There's a coworker that drives you crazy, so you purposefully hum really loudly whenever they're in the room to piss them off. Your friend has a sensitivity to the color red, so on days you know you're going to see them, you avoid wearing it. Your partner has muscle cramps, so you massage their shoulders whenever you're standing behind them.
These habits usually start as conscious decisions, then gradually become subconscious, hence the term "habit". You've been doing something for so long or for frequently enough that you do it while on "autopilot".

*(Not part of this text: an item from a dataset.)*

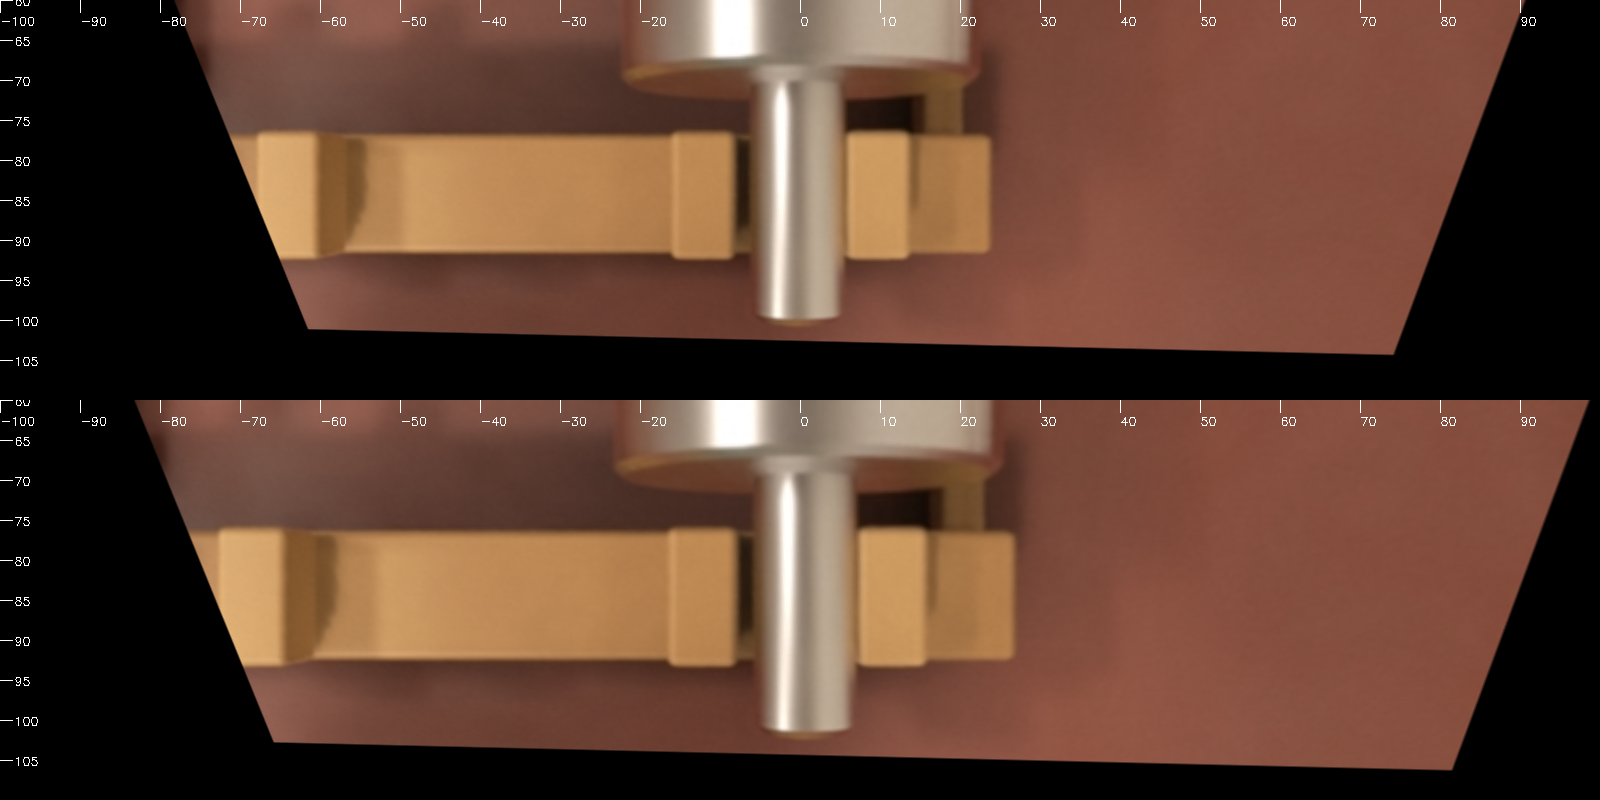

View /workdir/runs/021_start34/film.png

I think it's pretty obvious why this action happens. It's because A: Henry likes feeling of his hair, and/or B: Alex likes when someone touches his hair. Note: This could be in any context, not just sexual; running fingers through it, washing it, styling it, etc.
Either you figured out what I am going to say, and you're wondering why I'm blabbering on so much, or you're just confused about where I'm going with this at all, so here's where it all clicks together.

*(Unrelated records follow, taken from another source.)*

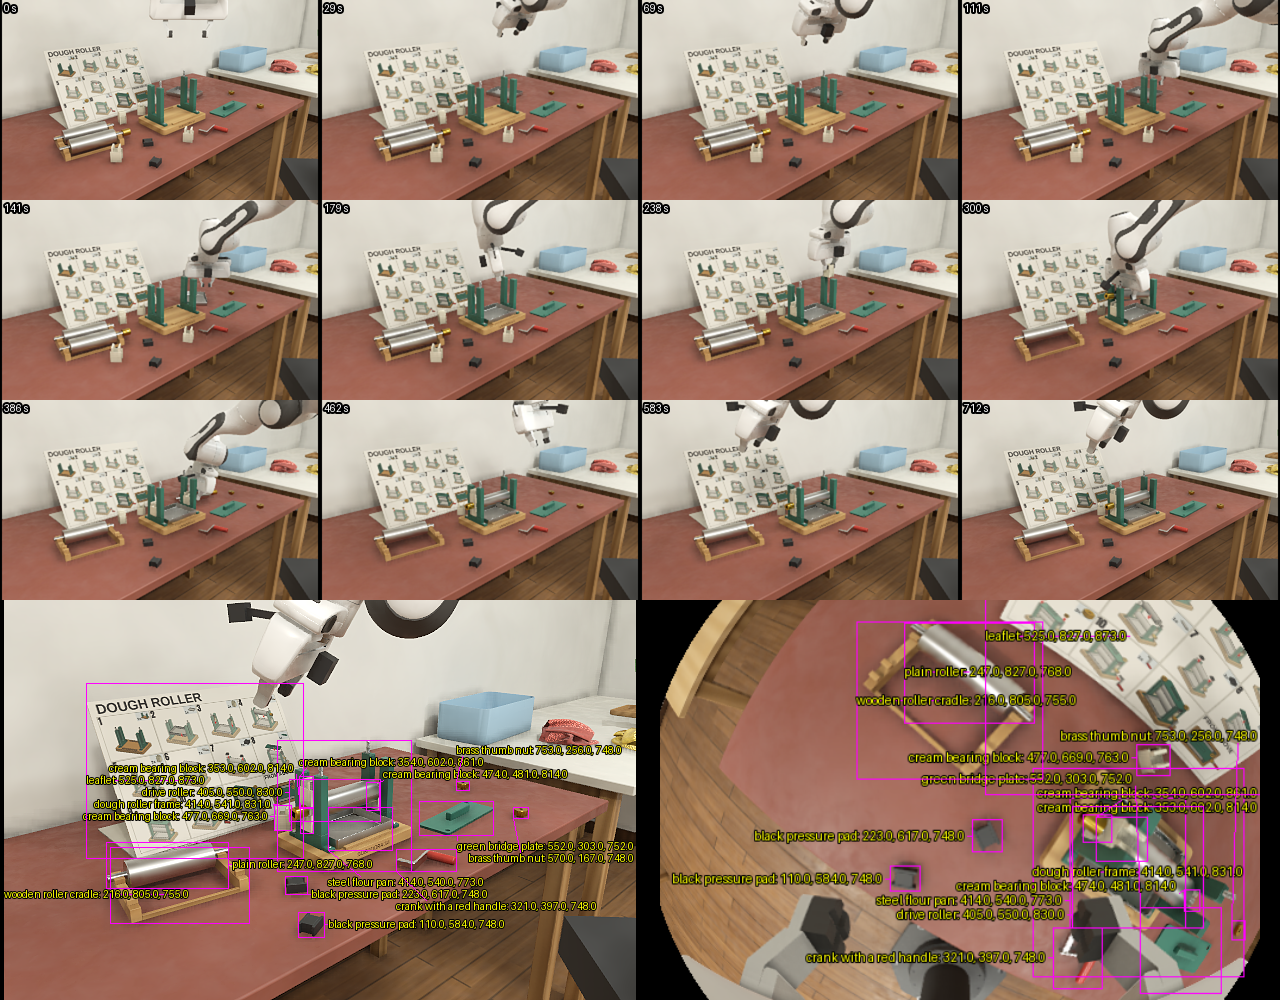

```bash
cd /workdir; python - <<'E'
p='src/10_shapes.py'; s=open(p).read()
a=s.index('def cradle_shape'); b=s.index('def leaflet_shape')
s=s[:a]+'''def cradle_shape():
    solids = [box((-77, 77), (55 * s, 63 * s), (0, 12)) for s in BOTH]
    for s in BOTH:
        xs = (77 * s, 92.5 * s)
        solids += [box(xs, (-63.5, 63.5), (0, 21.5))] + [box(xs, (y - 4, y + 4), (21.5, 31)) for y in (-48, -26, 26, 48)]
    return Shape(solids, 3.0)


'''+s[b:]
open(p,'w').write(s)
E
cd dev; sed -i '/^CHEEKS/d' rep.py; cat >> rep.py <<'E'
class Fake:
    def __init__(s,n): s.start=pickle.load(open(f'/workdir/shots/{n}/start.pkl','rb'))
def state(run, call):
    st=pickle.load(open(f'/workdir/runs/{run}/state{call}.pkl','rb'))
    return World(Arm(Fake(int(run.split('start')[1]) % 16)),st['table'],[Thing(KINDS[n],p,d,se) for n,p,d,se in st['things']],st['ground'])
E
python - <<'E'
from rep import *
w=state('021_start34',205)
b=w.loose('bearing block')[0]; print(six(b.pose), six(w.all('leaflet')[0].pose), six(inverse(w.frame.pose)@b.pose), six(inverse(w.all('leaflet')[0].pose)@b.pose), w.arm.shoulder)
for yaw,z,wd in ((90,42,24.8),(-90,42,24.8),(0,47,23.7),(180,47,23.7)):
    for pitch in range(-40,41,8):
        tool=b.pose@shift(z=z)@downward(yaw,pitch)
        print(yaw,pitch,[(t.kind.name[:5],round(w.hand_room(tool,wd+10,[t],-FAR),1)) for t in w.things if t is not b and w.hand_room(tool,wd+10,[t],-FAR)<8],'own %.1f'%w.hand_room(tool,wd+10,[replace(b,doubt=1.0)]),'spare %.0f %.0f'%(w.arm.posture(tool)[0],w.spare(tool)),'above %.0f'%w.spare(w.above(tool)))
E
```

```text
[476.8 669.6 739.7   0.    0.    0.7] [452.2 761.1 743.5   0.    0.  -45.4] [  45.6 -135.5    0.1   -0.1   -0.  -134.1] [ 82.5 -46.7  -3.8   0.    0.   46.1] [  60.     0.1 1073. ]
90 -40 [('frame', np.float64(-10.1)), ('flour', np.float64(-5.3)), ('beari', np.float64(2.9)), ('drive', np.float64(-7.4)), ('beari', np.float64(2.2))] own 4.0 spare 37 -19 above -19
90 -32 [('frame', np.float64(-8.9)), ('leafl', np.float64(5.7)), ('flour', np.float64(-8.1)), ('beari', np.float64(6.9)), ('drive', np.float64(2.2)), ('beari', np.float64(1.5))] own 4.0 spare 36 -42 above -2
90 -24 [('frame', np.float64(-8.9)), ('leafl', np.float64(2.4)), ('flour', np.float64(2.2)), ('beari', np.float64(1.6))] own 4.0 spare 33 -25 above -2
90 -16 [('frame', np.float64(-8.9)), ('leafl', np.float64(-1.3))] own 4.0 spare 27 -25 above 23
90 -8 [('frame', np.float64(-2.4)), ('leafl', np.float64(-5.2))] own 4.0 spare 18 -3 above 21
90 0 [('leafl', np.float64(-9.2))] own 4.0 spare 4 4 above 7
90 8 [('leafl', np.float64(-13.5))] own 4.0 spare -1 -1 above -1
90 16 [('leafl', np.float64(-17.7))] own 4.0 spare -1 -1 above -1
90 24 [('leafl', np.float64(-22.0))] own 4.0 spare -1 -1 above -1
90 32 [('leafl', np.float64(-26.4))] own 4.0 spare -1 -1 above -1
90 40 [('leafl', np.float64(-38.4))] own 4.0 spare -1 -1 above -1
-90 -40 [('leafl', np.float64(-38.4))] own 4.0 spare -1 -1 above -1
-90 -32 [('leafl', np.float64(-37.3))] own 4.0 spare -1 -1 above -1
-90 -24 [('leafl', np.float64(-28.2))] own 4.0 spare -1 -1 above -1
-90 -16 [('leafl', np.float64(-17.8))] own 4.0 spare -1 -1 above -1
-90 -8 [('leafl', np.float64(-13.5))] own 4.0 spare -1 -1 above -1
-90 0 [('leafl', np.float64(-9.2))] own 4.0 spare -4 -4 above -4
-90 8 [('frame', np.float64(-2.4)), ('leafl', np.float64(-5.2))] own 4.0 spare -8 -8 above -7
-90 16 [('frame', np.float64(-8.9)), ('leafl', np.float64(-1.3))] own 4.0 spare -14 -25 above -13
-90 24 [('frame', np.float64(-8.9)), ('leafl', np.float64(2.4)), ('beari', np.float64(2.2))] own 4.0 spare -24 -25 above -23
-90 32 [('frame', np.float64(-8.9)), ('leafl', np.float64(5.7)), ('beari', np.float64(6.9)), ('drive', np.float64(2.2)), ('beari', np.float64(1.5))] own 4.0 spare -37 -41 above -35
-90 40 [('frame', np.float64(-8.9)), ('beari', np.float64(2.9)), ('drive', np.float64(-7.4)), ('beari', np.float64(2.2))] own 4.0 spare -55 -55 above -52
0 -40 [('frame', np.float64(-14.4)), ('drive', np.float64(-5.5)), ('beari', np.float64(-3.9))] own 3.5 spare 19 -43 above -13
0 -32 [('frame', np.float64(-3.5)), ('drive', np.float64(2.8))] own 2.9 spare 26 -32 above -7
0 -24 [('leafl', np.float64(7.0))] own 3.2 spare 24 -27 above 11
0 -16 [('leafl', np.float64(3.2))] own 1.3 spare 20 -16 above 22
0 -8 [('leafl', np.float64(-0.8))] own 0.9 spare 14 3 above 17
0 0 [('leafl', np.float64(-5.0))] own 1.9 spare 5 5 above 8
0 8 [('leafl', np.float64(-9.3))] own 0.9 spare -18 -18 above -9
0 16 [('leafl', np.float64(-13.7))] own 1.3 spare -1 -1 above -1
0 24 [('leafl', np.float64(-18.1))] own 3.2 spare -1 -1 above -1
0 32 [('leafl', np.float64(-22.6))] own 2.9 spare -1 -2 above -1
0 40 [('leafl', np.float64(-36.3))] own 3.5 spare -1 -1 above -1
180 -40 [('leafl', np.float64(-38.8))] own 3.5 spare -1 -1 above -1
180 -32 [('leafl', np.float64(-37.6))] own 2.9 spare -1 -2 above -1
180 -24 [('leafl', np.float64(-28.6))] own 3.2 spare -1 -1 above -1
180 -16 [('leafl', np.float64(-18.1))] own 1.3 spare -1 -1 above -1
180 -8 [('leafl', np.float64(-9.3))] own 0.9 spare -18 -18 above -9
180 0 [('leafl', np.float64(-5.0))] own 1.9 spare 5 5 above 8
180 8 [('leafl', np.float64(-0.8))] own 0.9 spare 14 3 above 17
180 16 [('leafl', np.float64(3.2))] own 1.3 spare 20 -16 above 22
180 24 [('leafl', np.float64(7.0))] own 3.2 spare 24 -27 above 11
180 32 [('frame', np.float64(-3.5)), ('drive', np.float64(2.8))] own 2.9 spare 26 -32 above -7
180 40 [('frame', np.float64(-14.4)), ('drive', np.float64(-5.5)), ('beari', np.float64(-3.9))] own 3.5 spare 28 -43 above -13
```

When you have a character, habits are something you give them to give them more personality, more insight into their mentality through subtle things they do. It's something the director/writer/actor chooses to give to the character.
BUT - nothing in the intimacy scenes happen without being discussed and agreed upon.
This isn't like Nicholas fidgeting with the signet ring to show Henry's nerves. This isn't like Taylor frequently making little hand gestures (peace signs, finger guns, tapping the side of his glass, etc.) because Alex has undiagnosed ADHD and that's one way to physically imply it.
They can do those things without being told or given "permission" because it's their portrayal of the character, it doesn't effect anyone else, and small details like that are typically up to the actors, unless the director is incredibly strict.
BUT - AGAIN WITH FEELING - NOTHING IN THE INTIMACY SCENES HAPPEN WITHOUT BEING DISCUSSED AND AGREED UPON.
That means that someone, one of the four of them, brought up grabbing his hair as a suggestion, and further more, Taylor (and Nick, but obviously Taylor's consent is more important in this specific case) was fine with it.
Think about it. Think about them sitting around a table discussing the kinds of stuff that Matthew and Robbie would want to see, and what Nick and Taylor would be okay with. Think about the fact that one of them was sitting there, and looked at the other three, and said: "What if Henry grabs Alex's hair a lot?"
And then the four of them had to sit there, and talk, in depth, about what that would mean.
*inhale*
Who... the fuck... said it?
WHO SAID IT?!
Did Matthew and Robbie present it as part of the initial planning?? Or did one of them look Taylor and Nick in the eye and say it?? Did Nick throw it out there as something he thought Henry would do?? Was it Taylor??? Since it's his hair???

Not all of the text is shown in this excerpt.